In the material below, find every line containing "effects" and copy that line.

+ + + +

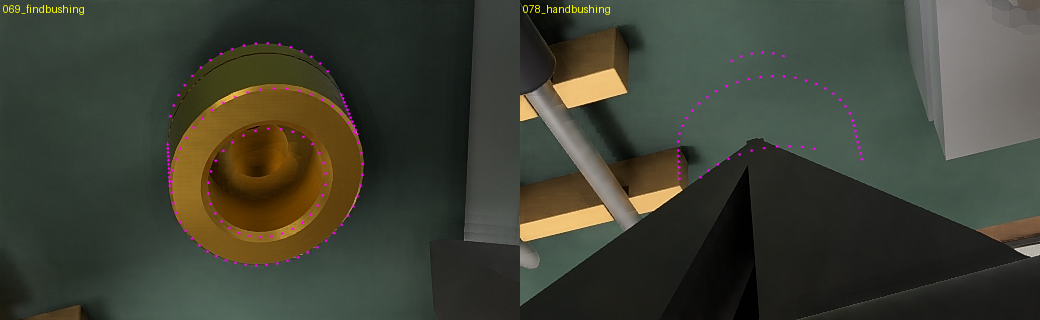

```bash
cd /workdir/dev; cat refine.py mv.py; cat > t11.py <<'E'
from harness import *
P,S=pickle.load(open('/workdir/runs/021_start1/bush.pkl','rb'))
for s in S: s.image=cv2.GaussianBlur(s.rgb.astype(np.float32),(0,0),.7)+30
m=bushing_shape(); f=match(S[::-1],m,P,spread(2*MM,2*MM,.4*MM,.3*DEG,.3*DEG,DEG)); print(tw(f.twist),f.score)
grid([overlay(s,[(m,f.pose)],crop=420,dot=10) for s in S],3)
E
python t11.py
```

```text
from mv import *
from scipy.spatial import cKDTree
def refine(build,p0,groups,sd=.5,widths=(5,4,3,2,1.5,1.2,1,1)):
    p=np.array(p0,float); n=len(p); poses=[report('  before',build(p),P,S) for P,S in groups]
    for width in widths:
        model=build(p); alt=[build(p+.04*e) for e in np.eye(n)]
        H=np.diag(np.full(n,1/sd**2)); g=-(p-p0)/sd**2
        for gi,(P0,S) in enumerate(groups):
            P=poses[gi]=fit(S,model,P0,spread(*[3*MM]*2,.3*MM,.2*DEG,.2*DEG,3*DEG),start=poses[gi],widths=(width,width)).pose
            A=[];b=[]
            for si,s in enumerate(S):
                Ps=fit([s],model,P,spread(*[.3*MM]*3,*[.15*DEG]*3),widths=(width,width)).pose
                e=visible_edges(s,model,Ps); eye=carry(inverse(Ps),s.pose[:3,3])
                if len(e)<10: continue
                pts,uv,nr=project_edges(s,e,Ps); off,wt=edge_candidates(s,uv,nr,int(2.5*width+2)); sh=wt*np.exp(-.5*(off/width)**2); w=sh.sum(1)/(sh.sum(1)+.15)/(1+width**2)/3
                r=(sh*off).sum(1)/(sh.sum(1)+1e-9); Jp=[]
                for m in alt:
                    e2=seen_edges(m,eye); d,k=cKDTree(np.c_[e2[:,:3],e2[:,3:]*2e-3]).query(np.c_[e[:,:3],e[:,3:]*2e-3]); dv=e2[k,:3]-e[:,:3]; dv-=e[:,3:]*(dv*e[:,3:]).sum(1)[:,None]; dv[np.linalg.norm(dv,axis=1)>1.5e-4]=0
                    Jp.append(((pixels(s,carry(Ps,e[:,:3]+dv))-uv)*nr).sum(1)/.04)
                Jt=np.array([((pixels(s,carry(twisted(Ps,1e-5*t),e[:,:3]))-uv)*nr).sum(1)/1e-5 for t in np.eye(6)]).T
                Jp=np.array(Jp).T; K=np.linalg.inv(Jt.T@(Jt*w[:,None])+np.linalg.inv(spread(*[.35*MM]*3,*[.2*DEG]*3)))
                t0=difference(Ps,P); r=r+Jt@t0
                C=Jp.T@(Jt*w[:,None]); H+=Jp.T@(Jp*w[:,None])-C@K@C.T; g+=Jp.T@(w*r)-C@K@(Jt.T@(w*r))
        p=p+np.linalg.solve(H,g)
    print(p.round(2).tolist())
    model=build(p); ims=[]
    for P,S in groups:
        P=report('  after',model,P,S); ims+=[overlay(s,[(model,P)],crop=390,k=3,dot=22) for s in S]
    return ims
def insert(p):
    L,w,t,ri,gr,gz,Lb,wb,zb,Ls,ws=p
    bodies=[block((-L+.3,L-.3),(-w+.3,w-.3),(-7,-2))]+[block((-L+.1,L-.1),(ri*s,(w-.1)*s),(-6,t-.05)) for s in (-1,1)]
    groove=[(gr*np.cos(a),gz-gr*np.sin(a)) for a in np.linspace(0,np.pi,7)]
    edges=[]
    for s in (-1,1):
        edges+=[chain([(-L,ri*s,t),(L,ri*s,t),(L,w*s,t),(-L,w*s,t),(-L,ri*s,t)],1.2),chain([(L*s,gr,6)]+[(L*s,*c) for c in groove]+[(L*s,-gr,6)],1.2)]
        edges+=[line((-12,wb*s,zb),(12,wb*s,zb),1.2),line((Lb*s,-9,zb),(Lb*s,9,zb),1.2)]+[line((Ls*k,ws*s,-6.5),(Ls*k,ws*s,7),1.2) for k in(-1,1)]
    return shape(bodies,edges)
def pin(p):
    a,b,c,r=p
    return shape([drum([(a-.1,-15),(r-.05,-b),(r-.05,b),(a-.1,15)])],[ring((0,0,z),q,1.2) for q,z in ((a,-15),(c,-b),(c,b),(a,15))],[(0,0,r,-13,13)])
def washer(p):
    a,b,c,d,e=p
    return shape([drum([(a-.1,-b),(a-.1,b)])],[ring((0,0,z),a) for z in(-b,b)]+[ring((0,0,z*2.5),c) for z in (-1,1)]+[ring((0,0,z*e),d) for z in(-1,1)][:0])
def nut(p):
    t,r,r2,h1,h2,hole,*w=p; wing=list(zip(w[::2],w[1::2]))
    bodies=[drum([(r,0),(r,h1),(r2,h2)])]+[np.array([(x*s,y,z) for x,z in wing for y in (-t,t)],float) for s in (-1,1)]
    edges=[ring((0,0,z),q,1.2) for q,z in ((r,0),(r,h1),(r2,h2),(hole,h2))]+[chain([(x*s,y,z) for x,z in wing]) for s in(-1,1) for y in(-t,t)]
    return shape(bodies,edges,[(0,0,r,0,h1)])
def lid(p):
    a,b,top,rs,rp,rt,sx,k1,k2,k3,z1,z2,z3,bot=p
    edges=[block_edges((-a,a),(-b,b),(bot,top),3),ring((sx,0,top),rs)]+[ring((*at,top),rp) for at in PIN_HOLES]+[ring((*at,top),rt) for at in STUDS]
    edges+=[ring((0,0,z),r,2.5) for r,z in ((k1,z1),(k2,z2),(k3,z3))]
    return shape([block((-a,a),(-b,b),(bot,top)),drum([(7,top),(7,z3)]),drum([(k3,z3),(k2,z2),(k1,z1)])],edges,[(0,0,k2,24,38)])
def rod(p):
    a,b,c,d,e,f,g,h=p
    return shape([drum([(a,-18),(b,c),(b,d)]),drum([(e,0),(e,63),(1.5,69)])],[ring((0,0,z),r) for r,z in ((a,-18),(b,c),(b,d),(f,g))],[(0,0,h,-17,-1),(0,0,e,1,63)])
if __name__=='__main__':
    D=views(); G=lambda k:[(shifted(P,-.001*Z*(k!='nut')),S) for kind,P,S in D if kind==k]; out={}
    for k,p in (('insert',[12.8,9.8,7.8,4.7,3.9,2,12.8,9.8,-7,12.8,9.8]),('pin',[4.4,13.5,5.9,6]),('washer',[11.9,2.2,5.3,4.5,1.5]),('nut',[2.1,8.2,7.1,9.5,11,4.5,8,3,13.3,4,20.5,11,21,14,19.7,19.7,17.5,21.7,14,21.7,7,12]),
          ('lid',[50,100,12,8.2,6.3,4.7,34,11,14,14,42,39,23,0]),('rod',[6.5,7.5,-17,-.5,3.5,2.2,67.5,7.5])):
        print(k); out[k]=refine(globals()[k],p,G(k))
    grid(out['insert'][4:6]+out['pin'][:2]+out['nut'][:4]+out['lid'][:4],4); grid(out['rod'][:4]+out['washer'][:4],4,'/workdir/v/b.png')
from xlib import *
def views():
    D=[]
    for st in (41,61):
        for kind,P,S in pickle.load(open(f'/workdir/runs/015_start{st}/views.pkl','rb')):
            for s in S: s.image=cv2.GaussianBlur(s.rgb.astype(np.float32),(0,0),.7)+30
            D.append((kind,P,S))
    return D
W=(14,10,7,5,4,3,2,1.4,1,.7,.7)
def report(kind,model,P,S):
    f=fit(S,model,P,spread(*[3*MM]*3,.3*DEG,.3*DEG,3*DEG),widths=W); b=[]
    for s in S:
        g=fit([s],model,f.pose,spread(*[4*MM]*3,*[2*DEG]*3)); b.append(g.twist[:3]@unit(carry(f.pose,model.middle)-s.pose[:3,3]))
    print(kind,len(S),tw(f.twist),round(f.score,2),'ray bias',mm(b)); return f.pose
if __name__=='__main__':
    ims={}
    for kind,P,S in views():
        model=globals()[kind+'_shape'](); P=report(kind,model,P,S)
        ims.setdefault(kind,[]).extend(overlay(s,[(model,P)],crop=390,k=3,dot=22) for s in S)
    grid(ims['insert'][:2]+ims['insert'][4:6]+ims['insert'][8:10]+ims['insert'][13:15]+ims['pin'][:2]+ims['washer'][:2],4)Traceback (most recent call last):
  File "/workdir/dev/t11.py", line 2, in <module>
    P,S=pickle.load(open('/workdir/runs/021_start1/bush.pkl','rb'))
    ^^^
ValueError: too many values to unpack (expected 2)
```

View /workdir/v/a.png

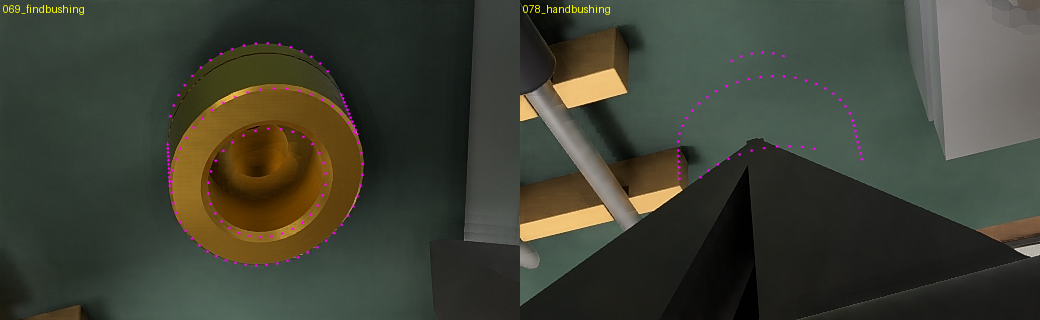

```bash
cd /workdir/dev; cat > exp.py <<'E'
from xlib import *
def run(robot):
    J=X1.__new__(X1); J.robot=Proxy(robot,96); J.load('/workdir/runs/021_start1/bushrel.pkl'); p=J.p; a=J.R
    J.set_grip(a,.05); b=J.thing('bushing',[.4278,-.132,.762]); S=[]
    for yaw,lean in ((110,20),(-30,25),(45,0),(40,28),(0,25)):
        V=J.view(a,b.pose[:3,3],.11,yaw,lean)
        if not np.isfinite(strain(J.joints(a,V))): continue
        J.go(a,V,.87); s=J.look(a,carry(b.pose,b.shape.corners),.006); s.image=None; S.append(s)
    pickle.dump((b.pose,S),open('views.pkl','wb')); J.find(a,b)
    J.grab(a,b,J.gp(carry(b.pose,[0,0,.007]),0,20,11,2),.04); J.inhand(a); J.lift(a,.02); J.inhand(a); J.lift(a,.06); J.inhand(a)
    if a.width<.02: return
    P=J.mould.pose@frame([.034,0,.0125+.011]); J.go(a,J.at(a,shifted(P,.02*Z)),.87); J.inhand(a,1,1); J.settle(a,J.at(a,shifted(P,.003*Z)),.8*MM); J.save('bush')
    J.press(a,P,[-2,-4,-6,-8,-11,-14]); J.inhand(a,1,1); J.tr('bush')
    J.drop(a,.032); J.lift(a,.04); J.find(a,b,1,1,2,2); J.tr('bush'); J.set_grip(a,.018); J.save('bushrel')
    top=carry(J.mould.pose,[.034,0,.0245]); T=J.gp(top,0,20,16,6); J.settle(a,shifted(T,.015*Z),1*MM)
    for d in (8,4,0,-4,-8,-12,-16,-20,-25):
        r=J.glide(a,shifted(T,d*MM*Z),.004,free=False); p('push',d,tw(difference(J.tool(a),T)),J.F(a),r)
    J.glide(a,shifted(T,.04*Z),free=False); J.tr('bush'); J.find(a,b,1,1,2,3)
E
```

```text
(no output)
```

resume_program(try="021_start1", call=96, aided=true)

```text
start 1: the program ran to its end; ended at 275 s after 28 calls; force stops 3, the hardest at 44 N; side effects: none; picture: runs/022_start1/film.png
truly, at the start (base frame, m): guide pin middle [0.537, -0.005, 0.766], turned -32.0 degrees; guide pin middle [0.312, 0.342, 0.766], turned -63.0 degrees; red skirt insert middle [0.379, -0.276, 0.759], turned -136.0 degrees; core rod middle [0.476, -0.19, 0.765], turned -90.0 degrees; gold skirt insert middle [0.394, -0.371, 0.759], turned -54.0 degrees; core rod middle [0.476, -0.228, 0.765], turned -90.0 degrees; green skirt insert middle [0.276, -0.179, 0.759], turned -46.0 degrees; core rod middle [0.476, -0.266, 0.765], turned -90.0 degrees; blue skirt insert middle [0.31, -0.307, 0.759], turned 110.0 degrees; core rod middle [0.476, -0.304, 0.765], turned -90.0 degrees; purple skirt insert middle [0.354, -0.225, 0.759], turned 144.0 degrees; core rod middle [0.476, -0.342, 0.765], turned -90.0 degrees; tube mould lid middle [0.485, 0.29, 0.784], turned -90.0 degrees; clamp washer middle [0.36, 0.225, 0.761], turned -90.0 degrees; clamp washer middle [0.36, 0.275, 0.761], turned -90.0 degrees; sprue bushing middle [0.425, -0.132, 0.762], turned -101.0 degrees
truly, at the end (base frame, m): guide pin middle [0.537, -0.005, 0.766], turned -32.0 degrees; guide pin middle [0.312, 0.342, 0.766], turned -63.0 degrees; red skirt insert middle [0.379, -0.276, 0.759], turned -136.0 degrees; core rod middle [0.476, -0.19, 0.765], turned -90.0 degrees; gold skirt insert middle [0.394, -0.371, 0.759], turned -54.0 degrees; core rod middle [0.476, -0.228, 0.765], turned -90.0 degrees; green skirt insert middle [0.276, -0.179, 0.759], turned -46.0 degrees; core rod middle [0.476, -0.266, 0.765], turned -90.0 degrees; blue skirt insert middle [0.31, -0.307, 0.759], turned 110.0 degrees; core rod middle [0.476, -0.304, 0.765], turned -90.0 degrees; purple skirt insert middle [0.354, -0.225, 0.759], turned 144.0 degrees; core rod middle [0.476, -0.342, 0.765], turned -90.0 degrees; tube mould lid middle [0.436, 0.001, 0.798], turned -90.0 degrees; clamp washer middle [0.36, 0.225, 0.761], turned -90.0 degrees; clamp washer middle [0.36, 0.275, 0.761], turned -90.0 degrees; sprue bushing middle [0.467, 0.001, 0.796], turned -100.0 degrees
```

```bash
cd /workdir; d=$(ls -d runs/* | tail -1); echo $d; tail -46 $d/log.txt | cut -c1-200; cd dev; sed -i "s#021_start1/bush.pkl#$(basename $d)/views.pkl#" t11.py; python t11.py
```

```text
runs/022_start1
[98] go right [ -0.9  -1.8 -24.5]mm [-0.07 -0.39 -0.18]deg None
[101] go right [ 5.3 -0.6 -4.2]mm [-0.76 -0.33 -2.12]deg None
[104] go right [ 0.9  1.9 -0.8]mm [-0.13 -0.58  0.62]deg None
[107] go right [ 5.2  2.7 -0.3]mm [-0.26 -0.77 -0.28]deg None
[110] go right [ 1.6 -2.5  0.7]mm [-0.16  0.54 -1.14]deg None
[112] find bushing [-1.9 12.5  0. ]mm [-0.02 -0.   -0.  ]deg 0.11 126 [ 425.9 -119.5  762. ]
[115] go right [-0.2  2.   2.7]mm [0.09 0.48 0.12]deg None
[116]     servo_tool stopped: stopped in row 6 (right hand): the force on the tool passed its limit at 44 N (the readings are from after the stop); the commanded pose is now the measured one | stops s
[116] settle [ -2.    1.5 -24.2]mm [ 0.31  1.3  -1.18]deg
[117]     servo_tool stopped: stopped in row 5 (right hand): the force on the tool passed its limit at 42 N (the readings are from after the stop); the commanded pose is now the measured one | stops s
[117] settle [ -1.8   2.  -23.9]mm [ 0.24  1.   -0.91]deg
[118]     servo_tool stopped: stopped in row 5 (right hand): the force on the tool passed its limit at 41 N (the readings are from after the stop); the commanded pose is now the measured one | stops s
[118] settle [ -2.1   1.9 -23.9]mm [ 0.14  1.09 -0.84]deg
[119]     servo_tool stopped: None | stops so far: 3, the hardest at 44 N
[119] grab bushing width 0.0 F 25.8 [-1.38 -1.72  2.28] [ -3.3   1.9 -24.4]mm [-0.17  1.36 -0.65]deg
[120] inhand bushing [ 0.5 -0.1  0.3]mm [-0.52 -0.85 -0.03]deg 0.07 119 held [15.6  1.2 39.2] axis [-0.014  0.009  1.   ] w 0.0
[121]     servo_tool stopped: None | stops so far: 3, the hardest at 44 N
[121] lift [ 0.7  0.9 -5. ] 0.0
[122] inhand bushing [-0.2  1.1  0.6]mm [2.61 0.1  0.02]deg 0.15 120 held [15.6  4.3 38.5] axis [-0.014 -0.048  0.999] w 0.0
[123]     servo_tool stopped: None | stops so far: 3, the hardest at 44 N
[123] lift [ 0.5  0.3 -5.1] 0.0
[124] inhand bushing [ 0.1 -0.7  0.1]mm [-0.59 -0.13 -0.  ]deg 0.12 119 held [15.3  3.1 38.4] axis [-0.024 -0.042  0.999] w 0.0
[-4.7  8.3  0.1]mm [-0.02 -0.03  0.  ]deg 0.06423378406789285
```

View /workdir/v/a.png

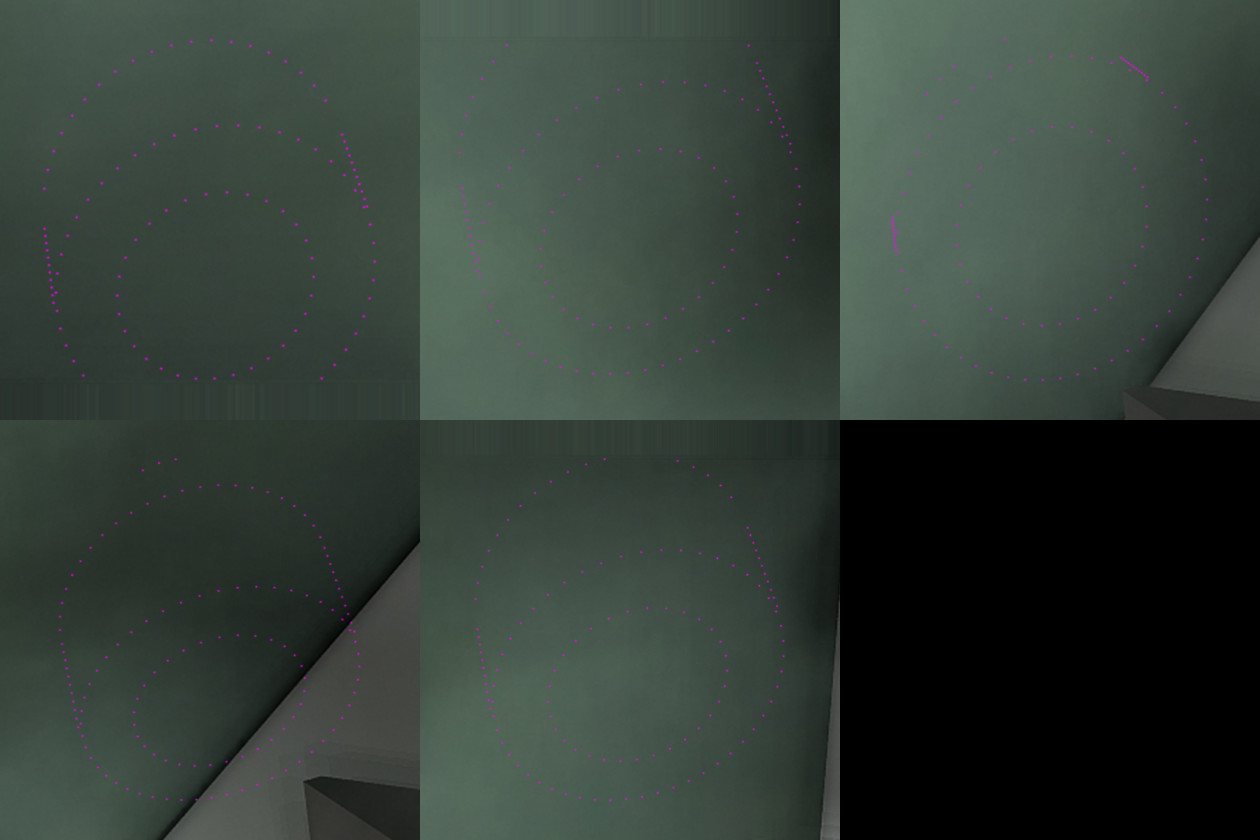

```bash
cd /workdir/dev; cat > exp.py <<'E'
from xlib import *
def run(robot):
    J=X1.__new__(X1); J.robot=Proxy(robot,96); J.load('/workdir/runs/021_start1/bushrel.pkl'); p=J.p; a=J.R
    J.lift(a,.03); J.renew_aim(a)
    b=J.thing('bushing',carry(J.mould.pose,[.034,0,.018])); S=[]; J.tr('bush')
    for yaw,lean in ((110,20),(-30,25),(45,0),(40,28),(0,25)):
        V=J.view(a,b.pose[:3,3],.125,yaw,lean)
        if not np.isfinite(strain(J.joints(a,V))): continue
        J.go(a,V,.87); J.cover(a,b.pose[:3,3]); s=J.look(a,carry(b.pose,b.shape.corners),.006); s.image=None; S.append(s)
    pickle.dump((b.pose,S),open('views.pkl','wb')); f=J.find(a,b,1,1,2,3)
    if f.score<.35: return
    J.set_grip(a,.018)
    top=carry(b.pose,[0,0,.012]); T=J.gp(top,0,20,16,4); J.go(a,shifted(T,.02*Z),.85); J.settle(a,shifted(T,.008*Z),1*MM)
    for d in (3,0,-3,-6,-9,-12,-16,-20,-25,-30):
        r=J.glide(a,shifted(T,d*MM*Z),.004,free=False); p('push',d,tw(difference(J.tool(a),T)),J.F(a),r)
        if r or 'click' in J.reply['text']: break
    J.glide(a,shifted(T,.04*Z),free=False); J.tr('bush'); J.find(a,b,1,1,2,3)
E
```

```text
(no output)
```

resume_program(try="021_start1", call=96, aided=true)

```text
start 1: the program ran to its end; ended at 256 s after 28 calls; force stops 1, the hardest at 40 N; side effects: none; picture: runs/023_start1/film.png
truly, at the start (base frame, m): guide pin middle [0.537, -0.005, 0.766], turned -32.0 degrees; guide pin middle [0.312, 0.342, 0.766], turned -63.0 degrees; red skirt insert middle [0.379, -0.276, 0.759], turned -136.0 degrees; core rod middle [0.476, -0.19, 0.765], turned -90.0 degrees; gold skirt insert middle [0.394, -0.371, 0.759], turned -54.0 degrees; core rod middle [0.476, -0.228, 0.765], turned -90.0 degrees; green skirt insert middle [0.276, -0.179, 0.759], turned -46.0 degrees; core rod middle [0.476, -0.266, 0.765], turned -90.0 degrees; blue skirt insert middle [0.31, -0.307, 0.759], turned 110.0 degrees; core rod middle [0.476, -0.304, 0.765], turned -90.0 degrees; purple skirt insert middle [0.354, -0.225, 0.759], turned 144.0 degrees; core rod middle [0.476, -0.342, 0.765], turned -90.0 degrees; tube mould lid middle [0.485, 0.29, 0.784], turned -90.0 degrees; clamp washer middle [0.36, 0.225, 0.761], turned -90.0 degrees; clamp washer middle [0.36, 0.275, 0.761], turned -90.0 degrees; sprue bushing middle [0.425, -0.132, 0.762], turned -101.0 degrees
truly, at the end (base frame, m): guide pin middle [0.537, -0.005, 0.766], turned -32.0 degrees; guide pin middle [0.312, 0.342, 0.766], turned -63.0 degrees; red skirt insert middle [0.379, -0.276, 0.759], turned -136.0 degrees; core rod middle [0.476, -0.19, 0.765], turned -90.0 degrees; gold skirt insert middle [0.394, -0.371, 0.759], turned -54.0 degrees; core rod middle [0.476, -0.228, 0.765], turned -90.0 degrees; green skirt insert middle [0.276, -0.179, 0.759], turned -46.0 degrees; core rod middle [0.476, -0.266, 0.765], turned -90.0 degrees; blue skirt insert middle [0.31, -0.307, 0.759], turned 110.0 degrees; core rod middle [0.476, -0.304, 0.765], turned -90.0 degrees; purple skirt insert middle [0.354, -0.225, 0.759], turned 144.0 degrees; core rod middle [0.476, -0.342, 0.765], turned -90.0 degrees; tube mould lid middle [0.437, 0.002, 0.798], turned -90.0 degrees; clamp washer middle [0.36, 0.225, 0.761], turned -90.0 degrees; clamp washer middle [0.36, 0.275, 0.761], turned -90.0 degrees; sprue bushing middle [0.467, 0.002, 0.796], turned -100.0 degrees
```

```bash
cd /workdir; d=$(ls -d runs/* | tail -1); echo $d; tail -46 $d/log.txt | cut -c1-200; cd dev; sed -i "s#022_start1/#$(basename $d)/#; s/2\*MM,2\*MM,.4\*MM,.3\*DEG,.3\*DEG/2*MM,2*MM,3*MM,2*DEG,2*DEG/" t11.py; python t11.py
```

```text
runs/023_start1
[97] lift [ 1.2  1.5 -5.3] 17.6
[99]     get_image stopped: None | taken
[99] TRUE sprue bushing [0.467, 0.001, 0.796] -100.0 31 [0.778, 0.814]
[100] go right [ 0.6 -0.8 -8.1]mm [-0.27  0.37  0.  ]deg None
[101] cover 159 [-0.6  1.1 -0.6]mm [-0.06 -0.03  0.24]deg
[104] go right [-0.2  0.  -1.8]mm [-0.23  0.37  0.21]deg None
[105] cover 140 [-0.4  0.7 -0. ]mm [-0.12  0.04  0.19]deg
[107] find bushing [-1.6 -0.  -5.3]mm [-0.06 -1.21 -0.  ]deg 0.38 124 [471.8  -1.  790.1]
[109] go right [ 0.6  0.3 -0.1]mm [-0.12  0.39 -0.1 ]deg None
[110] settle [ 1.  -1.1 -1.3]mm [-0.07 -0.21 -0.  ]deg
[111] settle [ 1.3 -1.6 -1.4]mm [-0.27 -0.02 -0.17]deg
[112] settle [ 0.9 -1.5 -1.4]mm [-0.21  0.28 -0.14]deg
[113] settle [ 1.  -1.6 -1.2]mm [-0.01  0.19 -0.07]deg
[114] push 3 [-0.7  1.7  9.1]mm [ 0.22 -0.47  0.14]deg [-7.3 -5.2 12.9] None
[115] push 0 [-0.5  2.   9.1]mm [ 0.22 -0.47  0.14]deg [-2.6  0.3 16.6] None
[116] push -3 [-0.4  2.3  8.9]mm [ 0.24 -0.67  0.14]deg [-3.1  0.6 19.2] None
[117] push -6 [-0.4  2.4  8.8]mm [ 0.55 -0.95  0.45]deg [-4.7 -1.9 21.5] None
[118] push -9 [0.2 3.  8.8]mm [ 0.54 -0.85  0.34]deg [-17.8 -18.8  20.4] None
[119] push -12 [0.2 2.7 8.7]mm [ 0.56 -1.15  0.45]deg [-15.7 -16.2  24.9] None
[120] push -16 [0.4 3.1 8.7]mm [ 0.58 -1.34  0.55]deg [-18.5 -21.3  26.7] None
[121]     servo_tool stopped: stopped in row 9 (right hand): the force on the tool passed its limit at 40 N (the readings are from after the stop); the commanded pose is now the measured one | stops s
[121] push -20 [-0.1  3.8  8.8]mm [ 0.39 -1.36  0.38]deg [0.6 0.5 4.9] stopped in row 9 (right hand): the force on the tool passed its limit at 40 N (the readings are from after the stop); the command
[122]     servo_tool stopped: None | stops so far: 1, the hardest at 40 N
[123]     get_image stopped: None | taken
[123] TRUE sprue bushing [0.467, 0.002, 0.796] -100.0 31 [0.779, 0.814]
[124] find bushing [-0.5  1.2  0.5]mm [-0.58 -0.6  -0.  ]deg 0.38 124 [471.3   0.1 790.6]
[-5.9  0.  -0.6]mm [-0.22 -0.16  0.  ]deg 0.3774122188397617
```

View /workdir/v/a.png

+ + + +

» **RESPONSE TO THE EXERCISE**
start 1: the program ran to its end; ended at 275 s after 28 calls; force stops 3, the hardest at 44 N; side effects: none; picture: runs/022_start1/film.png
start 1: the program ran to its end; ended at 256 s after 28 calls; force stops 1, the hardest at 40 N; side effects: none; picture: runs/023_start1/film.png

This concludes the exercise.